EDIT: That applies for CST-100, too, though it might want to add solar arrays and may have a little harder time finding a suitable launch vehicle, though I doubt that's a deal breaker.

Once you add the necessary support (ECLSS, potty, etc.) equipment and radiation reduction layers, you start eating your volume. A Lunar Dragon would have less than 10m³. Might be doable, though. But it would definitely be Dragon 3.0 (2.0 being the crewed version). Please note that they will probably move cargo to Dragon 2.0, to test it before putting a crew on it.
That's also why the CST-100 is designed the way it is. Most of the complications of a BEO design would go into a new and improved Service Module and heat shield.
And wrt the LV, they could always man rate the Delta IV Heavy, do an Atlas V Heavy or even better, do an Atlas V Phase 2. Why would NASA pay for such a development when they have the SLS/Orion stack, is beyond me, thou.
I do see them doing Cargo to EML2, and letting the Crewed capsule to EML2 as an exercise to the supplier.

Apollo and Gemini didn't have potties. Soyuz has a small one that would be appropriate for the task. ECLSS can be open-loop for the most part. There's plenty of space in there for a trip lasting a week or two at most.

Suck it up and get on the rocket.

[krytek]

...I'm not sure about Crew, because transit times might get too long for Crewed Dragon....

Why is that? Crewed Dragon volume (10m^3) is not much less than the combined volume of the Apollo LM (~6m^3) and Apollo Command Module (~6m^3). Heck, the two-person Gemini spacecraft was only barely more than 2m^3 for two astronauts, and it demonstrated a ~14 day mission. 10m^3 for 4 astronauts would be positively roomy by comparison.

That's for cislunar transport, not for other beyond-LEO missions.

EDIT: That applies for CST-100, too, though it might want to add solar arrays and may have a little harder time finding a suitable launch vehicle, though I doubt that's a deal breaker.

Once you add the necessary support (ECLSS, potty, etc.) equipment and radiation reduction layers, you start eating your volume. A Lunar Dragon would have less than 10m³. Might be doable, though. But it would definitely be Dragon 3.0 (2.0 being the crewed version). Please note that they will probably move cargo to Dragon 2.0, to test it before putting a crew on it.
That's also why the CST-100 is designed the way it is. Most of the complications of a BEO design would go into a new and improved Service Module and heat shield.
And wrt the LV, they could always man rate the Delta IV Heavy, do an Atlas V Heavy or even better, do an Atlas V Phase 2. Why would NASA pay for such a development when they have the SLS/Orion stack, is beyond me, thou.
I do see them doing Cargo to EML2, and letting the Crewed capsule to EML2 as an exercise to the supplier.

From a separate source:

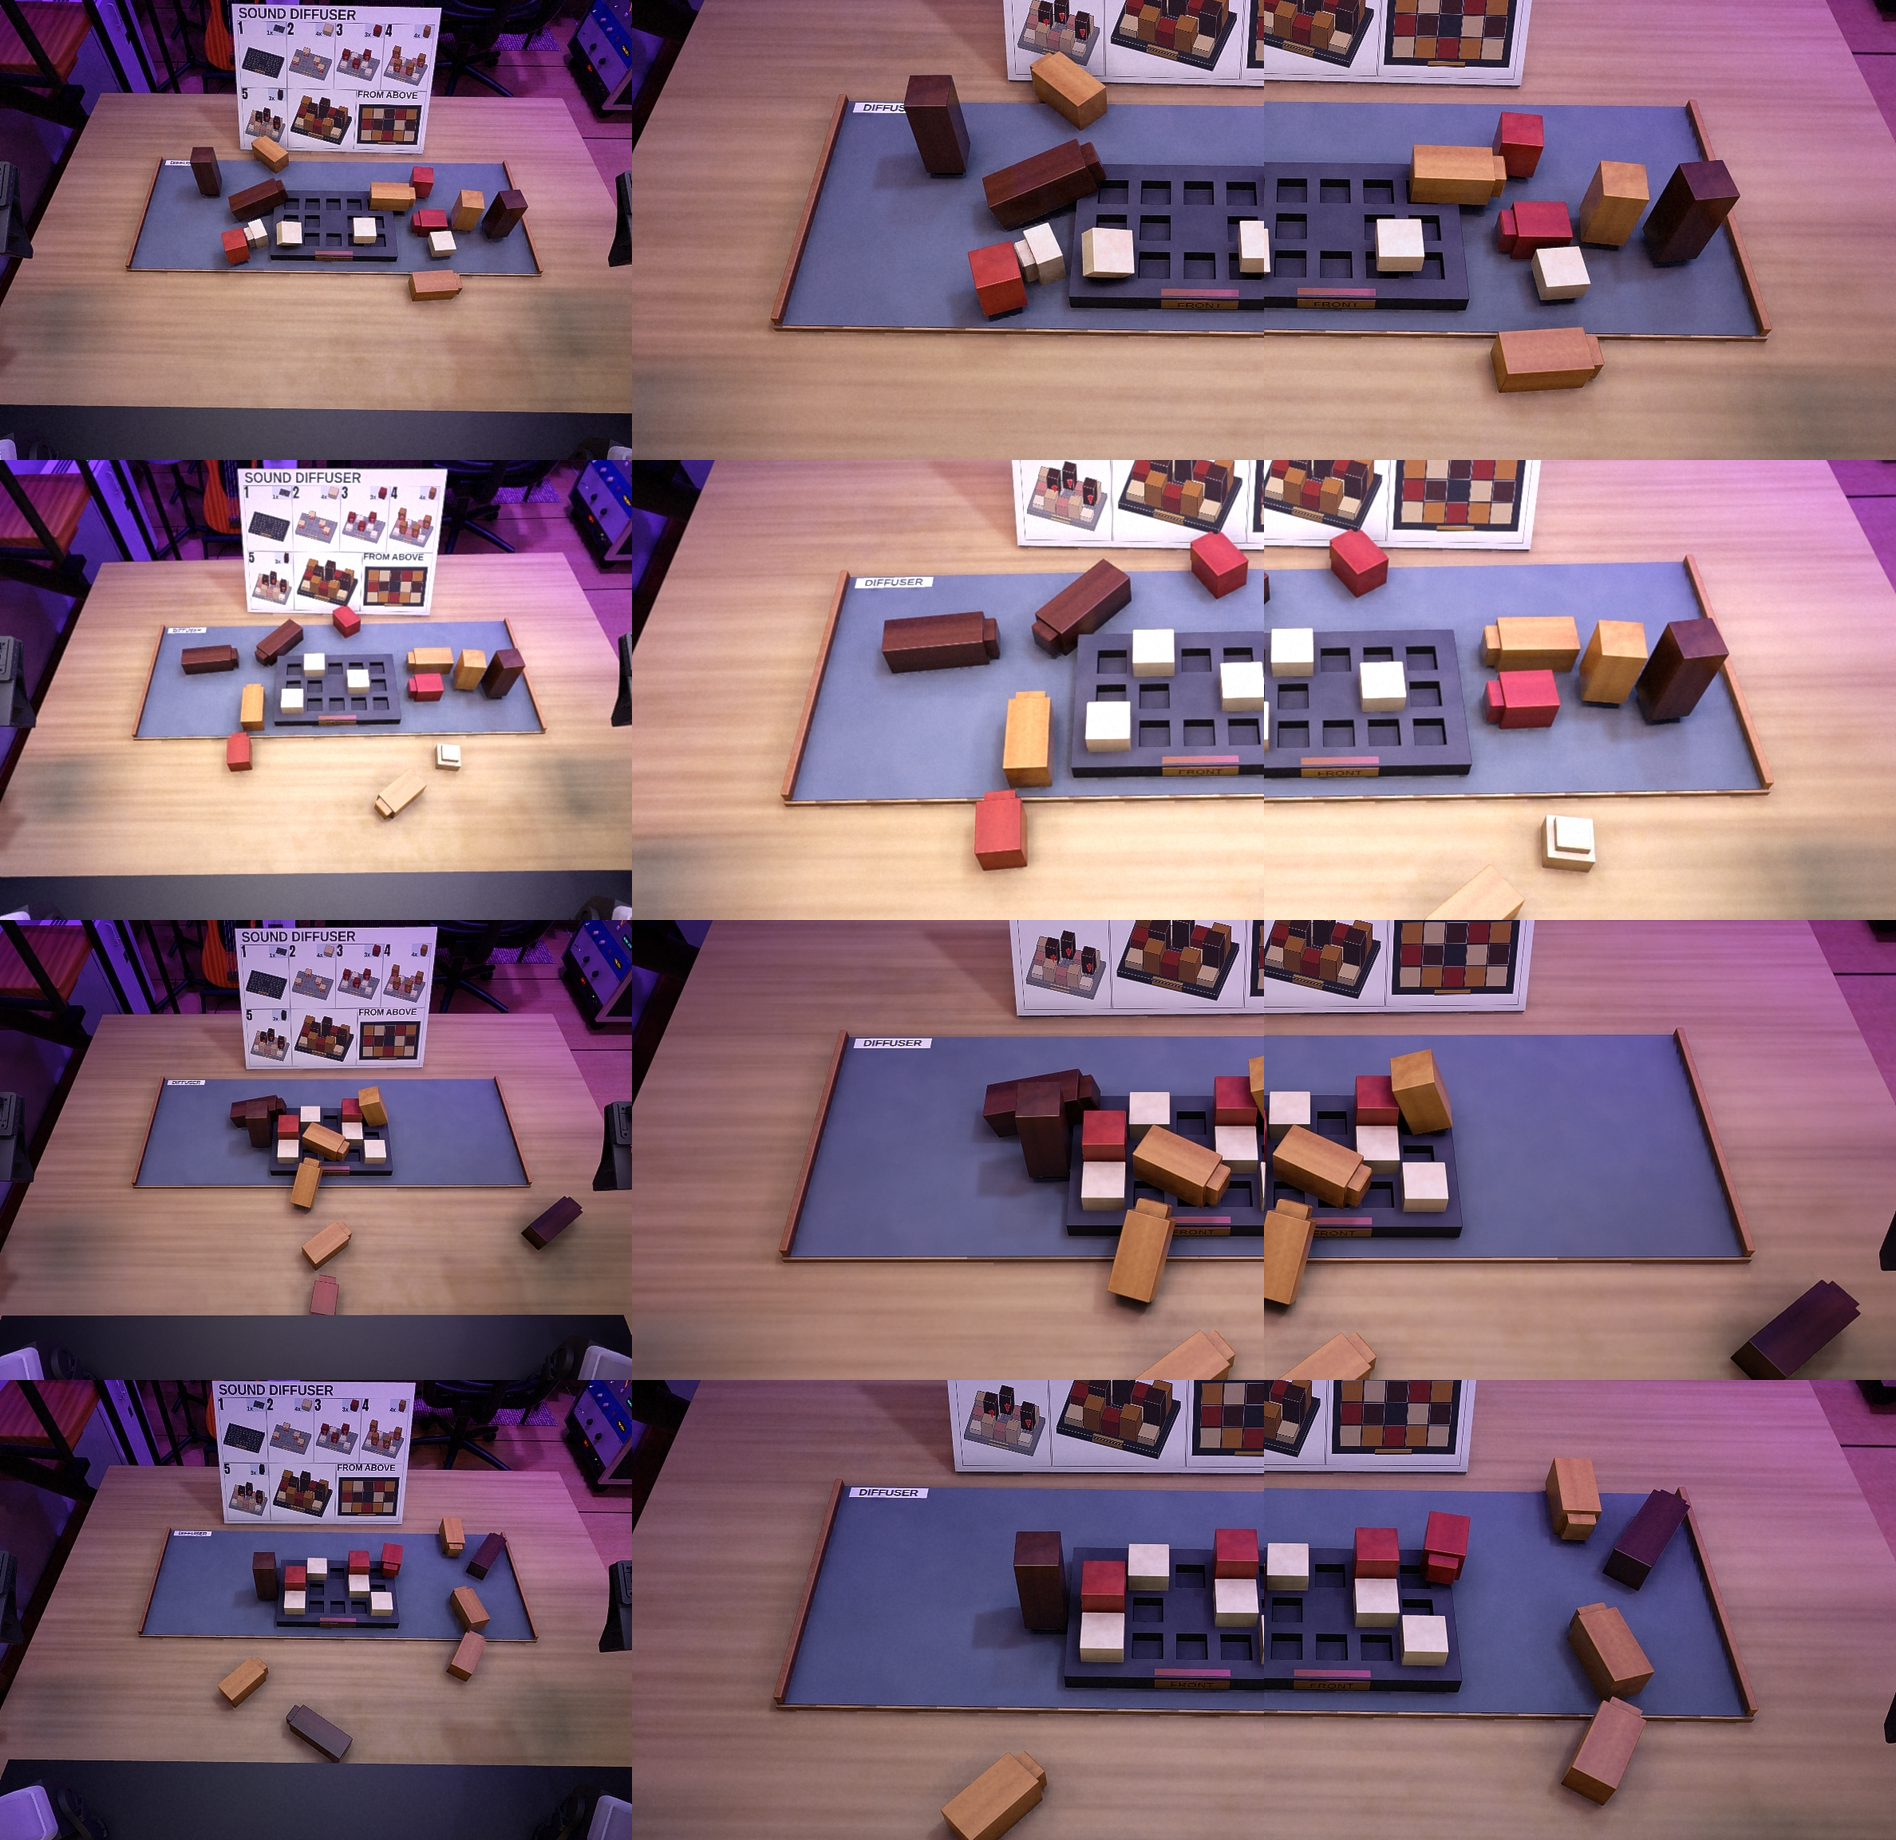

Apollo and Gemini didn't have potties. Soyuz has a small one that would be appropriate for the task. ECLSS can be open-loop for the most part. There's plenty of space in there for a trip lasting a week or two at most.

Suck it up and get on the rocket.

A potty for BEO is a worthwhile compromise. The alternatives may save mass, but I don't think the hassle is worth it.